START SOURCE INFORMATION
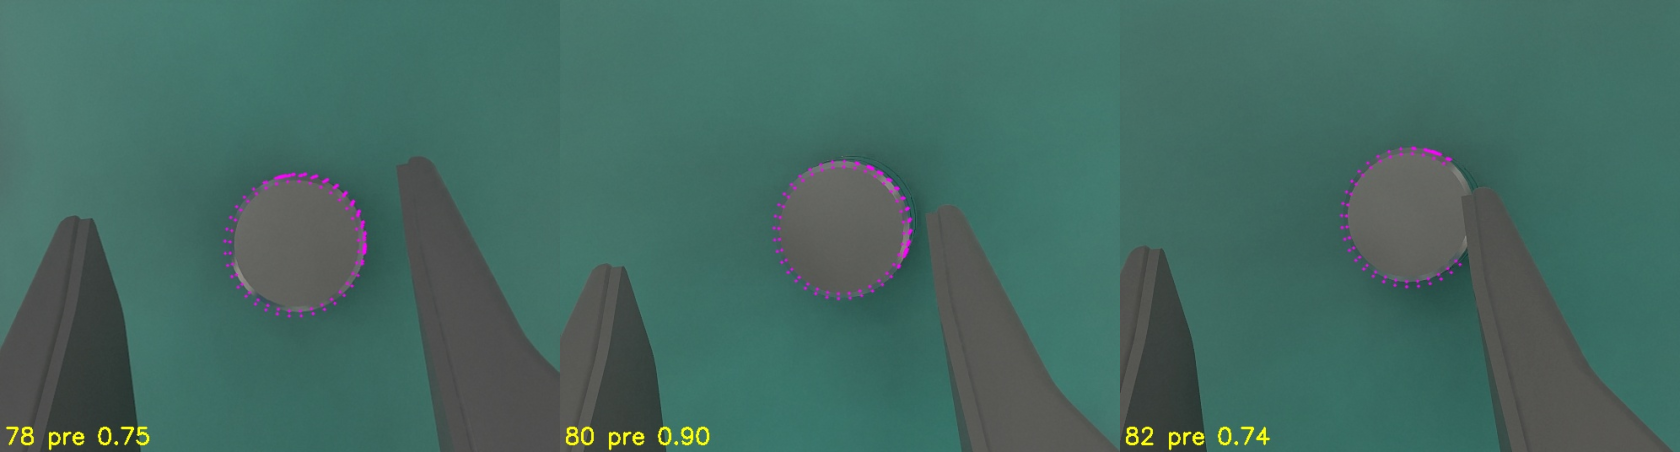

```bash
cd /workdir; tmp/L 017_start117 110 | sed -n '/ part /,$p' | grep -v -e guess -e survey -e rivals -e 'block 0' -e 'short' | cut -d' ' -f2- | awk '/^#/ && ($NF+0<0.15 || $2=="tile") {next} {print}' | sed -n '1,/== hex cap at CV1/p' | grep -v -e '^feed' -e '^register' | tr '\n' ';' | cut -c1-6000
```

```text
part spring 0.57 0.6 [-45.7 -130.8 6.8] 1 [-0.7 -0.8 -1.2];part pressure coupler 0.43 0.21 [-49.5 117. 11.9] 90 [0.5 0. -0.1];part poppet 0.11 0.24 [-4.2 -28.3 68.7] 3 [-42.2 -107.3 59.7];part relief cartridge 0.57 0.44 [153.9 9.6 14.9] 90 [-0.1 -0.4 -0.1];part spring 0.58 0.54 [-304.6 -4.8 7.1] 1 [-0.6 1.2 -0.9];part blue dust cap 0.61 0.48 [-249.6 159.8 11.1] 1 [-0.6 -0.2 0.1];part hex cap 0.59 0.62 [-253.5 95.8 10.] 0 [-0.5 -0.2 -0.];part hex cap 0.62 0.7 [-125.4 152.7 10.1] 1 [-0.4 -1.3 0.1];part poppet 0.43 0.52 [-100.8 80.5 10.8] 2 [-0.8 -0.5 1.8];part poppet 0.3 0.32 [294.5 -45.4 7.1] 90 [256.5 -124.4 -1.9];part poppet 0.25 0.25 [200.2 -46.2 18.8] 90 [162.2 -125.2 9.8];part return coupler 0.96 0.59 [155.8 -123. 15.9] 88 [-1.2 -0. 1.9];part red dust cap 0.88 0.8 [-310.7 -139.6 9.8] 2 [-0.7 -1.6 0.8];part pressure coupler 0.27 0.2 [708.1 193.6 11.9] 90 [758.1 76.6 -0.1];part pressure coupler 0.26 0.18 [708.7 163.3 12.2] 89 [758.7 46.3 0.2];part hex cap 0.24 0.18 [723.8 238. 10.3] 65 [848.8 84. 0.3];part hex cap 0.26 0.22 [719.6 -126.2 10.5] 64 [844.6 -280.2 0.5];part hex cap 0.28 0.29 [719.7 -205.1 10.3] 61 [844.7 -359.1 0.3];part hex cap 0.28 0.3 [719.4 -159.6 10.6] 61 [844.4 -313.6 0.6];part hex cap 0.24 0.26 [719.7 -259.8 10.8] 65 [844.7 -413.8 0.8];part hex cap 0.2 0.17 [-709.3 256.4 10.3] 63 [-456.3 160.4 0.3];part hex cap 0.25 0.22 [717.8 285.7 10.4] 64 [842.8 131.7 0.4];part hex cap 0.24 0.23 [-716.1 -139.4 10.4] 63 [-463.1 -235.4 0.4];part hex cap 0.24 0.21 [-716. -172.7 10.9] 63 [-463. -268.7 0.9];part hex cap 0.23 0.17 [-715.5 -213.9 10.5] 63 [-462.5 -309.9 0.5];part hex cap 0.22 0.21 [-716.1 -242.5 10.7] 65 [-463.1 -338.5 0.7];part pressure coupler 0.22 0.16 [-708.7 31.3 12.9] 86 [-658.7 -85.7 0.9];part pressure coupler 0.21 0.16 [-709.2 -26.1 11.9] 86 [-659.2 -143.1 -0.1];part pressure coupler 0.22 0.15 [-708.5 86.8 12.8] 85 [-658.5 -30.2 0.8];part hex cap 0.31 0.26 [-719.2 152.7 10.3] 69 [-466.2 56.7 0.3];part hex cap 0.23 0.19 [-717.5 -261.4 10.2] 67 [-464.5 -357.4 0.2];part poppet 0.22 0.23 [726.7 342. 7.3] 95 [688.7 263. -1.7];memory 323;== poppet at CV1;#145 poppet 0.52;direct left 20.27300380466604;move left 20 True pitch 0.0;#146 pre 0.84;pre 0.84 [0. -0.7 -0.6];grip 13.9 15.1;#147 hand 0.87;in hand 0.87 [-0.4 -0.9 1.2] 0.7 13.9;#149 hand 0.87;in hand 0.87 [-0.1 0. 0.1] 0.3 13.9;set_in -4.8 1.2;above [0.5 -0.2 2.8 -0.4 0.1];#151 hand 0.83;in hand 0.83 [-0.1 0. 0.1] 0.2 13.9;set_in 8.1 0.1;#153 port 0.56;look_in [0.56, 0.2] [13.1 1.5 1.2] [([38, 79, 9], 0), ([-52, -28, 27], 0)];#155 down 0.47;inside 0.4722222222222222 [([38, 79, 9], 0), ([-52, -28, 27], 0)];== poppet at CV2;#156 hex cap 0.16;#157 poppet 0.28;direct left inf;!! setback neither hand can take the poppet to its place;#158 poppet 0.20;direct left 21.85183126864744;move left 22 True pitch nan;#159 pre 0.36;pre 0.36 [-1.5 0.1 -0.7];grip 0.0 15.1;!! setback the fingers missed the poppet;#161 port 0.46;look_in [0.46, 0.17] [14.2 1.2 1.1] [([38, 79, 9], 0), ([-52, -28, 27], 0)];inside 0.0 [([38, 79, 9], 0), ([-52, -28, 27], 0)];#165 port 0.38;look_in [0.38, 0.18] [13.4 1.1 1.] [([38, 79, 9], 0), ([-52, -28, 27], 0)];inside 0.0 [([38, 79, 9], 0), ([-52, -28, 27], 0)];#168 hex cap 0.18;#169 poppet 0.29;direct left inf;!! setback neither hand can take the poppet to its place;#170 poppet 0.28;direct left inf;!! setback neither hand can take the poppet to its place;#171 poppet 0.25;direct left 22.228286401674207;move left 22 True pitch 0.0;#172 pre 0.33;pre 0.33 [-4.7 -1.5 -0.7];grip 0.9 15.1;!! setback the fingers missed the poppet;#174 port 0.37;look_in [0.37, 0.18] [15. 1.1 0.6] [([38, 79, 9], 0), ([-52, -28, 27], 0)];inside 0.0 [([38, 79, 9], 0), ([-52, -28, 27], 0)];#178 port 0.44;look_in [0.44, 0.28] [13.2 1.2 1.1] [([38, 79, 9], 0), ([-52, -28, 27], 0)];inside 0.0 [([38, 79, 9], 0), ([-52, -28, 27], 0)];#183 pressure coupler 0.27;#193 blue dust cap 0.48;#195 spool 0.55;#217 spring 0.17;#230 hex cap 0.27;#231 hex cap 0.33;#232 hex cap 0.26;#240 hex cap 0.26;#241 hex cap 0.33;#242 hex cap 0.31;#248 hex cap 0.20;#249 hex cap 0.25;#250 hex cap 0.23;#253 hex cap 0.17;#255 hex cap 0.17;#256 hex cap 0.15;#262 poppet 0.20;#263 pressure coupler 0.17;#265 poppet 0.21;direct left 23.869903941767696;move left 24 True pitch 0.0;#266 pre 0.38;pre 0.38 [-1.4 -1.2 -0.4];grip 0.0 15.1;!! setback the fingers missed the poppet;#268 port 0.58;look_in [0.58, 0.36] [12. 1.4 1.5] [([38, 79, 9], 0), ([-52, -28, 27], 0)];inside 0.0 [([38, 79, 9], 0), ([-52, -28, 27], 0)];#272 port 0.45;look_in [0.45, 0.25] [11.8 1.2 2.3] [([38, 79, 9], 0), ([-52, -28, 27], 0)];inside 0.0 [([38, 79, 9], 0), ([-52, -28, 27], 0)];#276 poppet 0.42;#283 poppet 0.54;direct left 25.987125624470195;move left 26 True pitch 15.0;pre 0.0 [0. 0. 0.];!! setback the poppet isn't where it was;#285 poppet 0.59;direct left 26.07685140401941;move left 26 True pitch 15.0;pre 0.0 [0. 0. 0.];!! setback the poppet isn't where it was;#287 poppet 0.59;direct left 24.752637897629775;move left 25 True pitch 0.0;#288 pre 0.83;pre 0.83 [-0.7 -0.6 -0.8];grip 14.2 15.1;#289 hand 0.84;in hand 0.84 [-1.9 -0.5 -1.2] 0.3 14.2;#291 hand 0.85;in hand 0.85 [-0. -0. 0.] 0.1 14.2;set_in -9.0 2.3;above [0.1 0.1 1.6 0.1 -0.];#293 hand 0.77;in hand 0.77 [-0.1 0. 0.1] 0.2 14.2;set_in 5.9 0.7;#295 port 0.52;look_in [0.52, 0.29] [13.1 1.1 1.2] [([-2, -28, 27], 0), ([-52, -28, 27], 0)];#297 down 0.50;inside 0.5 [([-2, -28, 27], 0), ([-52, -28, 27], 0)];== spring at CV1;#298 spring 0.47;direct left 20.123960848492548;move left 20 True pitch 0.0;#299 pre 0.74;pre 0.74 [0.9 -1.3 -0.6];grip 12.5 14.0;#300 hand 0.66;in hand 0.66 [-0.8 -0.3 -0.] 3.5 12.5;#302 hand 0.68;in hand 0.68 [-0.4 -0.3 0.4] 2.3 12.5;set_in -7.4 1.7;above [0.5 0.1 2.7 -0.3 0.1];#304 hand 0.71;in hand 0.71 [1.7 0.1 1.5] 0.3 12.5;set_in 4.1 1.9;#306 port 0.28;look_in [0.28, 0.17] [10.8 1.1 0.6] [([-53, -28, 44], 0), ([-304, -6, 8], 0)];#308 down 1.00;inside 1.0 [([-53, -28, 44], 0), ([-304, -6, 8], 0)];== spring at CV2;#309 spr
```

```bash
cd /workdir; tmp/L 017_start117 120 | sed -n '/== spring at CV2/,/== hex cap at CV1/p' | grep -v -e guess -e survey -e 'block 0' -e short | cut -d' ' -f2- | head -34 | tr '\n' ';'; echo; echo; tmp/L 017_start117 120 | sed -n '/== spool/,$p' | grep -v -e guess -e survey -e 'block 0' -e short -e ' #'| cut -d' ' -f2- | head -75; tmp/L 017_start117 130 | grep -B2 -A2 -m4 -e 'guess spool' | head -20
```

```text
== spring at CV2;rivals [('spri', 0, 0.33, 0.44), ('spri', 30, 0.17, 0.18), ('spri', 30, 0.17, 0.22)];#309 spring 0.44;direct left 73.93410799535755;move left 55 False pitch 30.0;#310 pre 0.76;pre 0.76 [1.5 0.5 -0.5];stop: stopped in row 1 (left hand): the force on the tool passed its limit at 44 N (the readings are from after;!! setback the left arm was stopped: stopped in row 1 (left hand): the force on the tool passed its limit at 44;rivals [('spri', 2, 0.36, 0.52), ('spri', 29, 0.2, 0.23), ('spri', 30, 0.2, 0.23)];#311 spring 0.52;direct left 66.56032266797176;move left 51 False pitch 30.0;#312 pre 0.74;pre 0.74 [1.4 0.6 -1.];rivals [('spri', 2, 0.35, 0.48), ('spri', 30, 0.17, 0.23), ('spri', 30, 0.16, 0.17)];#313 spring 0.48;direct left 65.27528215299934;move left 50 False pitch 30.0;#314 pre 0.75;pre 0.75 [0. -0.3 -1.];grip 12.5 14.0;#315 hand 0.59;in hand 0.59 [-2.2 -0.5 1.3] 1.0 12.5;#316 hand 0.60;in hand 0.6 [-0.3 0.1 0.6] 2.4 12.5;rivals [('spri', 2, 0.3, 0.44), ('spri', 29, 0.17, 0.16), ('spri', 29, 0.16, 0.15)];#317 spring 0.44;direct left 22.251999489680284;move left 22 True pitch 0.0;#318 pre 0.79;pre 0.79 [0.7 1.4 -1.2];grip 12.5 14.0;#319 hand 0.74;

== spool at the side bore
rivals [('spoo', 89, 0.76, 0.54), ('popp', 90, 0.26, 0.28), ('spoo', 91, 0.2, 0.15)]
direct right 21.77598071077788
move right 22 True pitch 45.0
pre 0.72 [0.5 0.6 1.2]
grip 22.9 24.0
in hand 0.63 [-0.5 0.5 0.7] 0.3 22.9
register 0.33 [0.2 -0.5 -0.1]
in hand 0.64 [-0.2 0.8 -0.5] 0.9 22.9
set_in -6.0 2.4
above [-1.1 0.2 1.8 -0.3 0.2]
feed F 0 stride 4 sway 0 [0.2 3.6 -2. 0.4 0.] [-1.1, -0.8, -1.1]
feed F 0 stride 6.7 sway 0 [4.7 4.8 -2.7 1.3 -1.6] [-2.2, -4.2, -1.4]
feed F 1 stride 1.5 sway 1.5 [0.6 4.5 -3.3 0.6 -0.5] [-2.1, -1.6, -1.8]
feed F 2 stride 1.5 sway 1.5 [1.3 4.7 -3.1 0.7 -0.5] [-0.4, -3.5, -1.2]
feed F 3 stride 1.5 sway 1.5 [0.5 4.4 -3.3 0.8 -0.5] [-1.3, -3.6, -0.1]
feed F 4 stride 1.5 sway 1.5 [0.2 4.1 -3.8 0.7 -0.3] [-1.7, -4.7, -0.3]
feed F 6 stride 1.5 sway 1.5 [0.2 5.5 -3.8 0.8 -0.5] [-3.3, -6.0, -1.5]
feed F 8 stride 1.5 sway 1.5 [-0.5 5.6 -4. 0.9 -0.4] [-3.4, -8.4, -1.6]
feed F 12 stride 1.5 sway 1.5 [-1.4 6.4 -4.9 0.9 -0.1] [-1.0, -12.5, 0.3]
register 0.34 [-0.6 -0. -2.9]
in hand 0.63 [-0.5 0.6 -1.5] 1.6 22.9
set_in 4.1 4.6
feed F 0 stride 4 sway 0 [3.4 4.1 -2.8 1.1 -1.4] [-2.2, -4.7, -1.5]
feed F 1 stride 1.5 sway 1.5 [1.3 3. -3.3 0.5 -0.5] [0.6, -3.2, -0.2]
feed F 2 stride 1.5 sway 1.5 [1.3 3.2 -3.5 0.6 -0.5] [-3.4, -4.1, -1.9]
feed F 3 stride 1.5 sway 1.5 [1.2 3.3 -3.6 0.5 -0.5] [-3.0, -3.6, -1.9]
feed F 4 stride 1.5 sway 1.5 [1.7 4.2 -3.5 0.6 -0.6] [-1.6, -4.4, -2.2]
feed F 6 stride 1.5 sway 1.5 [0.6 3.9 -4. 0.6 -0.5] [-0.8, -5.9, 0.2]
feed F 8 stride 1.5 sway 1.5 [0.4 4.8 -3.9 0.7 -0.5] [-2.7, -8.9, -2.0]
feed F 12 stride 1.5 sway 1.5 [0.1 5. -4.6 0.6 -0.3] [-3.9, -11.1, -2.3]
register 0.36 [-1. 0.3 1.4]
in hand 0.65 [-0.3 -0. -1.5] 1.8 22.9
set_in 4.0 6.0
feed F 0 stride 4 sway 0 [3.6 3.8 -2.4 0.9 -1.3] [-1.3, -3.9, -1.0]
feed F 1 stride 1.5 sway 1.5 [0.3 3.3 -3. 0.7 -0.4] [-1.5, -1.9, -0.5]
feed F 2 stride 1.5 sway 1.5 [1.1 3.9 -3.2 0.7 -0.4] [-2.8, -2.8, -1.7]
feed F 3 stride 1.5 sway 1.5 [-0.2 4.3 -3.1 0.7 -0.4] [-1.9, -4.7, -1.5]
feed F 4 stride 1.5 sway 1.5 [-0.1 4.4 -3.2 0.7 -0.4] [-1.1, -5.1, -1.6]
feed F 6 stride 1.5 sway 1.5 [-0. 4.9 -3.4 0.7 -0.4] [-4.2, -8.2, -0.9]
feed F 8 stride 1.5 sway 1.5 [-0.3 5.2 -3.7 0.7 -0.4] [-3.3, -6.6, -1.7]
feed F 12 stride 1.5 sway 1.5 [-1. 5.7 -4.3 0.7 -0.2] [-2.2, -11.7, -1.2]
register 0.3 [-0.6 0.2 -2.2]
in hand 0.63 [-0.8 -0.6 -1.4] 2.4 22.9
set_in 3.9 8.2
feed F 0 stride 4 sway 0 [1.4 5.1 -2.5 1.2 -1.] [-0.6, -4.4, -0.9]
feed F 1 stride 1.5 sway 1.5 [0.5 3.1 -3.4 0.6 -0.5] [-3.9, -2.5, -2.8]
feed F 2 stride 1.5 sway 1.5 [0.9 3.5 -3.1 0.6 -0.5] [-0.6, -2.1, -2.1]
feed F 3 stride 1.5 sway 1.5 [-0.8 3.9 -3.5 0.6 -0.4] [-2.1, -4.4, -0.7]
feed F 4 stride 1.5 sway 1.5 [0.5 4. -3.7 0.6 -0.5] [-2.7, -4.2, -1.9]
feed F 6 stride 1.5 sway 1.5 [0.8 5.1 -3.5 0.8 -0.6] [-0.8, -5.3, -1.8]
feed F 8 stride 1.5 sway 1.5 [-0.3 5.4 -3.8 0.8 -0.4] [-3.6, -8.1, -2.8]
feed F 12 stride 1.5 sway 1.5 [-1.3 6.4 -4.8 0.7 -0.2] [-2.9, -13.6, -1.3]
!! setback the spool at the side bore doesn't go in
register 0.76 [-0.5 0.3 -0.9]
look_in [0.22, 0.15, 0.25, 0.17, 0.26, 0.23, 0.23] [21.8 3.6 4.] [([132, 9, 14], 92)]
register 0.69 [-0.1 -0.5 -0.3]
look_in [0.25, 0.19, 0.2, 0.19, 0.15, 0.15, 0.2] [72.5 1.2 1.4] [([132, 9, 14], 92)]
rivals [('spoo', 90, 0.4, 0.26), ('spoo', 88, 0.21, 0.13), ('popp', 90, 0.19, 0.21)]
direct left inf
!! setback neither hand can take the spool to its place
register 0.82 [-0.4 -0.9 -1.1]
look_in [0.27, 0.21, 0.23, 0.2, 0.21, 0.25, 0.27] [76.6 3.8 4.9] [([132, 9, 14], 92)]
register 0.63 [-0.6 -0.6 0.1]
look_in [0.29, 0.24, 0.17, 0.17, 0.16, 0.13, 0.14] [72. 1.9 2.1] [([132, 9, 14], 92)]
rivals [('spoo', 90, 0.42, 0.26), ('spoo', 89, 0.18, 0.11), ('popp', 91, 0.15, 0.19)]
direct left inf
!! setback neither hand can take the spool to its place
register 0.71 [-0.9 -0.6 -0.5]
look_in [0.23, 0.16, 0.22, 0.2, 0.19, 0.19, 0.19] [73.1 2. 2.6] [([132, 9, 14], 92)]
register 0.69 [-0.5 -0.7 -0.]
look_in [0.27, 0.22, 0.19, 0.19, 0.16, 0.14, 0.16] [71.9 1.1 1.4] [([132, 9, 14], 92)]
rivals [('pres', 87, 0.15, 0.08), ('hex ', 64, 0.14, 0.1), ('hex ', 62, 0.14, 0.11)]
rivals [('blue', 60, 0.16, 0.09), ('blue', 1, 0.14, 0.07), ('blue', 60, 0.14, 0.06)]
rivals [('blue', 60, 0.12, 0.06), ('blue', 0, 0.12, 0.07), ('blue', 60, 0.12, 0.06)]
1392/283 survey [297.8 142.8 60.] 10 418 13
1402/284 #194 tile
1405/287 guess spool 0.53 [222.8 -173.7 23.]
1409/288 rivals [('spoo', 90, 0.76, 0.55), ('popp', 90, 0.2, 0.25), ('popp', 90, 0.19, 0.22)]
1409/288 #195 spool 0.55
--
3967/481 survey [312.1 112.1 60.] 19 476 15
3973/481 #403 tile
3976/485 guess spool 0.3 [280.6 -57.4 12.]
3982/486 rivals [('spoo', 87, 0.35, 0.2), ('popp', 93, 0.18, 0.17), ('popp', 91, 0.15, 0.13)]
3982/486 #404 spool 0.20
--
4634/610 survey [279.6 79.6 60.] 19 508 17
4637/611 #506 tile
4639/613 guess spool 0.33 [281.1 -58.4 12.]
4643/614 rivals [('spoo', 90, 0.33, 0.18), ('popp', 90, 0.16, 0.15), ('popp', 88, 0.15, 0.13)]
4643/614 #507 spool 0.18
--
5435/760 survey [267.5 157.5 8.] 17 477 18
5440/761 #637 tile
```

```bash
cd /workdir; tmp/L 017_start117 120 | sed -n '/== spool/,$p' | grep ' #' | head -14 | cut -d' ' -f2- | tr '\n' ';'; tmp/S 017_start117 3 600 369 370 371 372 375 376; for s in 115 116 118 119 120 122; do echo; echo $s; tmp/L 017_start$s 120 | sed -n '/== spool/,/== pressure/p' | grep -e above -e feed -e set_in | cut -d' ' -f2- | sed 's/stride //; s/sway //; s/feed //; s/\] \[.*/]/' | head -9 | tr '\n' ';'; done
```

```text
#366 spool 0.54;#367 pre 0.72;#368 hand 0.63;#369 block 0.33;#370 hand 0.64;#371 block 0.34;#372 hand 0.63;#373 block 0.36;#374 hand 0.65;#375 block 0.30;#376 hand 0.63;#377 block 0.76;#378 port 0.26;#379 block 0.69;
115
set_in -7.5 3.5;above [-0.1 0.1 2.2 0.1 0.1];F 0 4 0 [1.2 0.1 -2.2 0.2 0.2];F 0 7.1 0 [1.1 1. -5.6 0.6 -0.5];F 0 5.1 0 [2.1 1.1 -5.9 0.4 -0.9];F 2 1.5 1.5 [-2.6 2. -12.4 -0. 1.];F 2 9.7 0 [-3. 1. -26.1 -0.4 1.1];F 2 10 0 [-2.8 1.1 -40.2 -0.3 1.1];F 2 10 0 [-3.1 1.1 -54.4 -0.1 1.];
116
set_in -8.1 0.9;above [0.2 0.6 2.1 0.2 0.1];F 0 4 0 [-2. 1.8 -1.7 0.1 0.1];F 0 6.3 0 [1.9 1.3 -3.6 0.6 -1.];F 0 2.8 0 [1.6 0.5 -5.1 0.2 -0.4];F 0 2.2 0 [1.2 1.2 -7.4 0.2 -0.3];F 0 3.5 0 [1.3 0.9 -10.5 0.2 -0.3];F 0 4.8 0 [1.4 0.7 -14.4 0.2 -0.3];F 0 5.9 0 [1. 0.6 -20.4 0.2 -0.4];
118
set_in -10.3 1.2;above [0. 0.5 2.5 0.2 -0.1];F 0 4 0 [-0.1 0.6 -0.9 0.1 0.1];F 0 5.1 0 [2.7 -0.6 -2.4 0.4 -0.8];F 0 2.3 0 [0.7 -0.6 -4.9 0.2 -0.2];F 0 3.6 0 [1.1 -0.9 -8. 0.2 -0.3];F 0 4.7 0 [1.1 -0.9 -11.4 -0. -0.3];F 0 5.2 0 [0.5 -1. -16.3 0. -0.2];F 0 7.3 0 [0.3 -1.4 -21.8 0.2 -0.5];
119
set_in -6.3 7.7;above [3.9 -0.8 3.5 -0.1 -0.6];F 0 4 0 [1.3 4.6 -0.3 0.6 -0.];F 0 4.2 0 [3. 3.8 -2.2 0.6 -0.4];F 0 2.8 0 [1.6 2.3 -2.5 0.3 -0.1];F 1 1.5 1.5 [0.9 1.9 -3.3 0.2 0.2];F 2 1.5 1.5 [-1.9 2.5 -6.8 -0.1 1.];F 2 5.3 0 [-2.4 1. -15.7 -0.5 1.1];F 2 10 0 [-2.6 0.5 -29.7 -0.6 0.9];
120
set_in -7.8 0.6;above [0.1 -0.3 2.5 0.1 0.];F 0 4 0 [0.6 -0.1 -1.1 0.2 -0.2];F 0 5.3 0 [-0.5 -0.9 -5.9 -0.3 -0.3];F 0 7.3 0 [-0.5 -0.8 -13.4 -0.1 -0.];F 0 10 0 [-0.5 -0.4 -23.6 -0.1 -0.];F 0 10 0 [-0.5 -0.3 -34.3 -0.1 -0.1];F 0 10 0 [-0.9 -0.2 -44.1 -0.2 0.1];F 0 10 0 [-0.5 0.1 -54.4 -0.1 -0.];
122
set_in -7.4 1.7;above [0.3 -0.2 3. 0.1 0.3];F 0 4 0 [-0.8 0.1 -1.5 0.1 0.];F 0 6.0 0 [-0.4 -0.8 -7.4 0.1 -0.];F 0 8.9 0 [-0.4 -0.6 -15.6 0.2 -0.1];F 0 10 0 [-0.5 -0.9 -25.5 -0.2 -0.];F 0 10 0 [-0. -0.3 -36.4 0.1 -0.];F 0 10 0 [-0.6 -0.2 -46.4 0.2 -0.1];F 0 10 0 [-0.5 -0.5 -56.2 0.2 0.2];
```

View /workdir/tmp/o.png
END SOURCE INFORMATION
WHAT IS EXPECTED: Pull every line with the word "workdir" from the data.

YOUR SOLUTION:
cd /workdir; tmp/L 017_start117 110 | sed -n '/ part /,$p' | grep -v -e guess -e survey -e rivals -e 'block 0' -e 'short' | cut -d' ' -f2- | awk '/^#/ && ($NF+0<0.15 || $2=="tile") {next} {print}' | sed -n '1,/== hex cap at CV1/p' | grep -v -e '^feed' -e '^register' | tr '\n' ';' | cut -c1-6000
cd /workdir; tmp/L 017_start117 120 | sed -n '/== spring at CV2/,/== hex cap at CV1/p' | grep -v -e guess -e survey -e 'block 0' -e short | cut -d' ' -f2- | head -34 | tr '\n' ';'; echo; echo; tmp/L 017_start117 120 | sed -n '/== spool/,$p' | grep -v -e guess -e survey -e 'block 0' -e short -e ' #'| cut -d' ' -f2- | head -75; tmp/L 017_start117 130 | grep -B2 -A2 -m4 -e 'guess spool' | head -20
cd /workdir; tmp/L 017_start117 120 | sed -n '/== spool/,$p' | grep ' #' | head -14 | cut -d' ' -f2- | tr '\n' ';'; tmp/S 017_start117 3 600 369 370 371 372 375 376; for s in 115 116 118 119 120 122; do echo; echo $s; tmp/L 017_start$s 120 | sed -n '/== spool/,/== pressure/p' | grep -e above -e feed -e set_in | cut -d' ' -f2- | sed 's/stride //; s/sway //; s/feed //; s/\] \[.*/]/' | head -9 | tr '\n' ';'; done
View /workdir/tmp/o.png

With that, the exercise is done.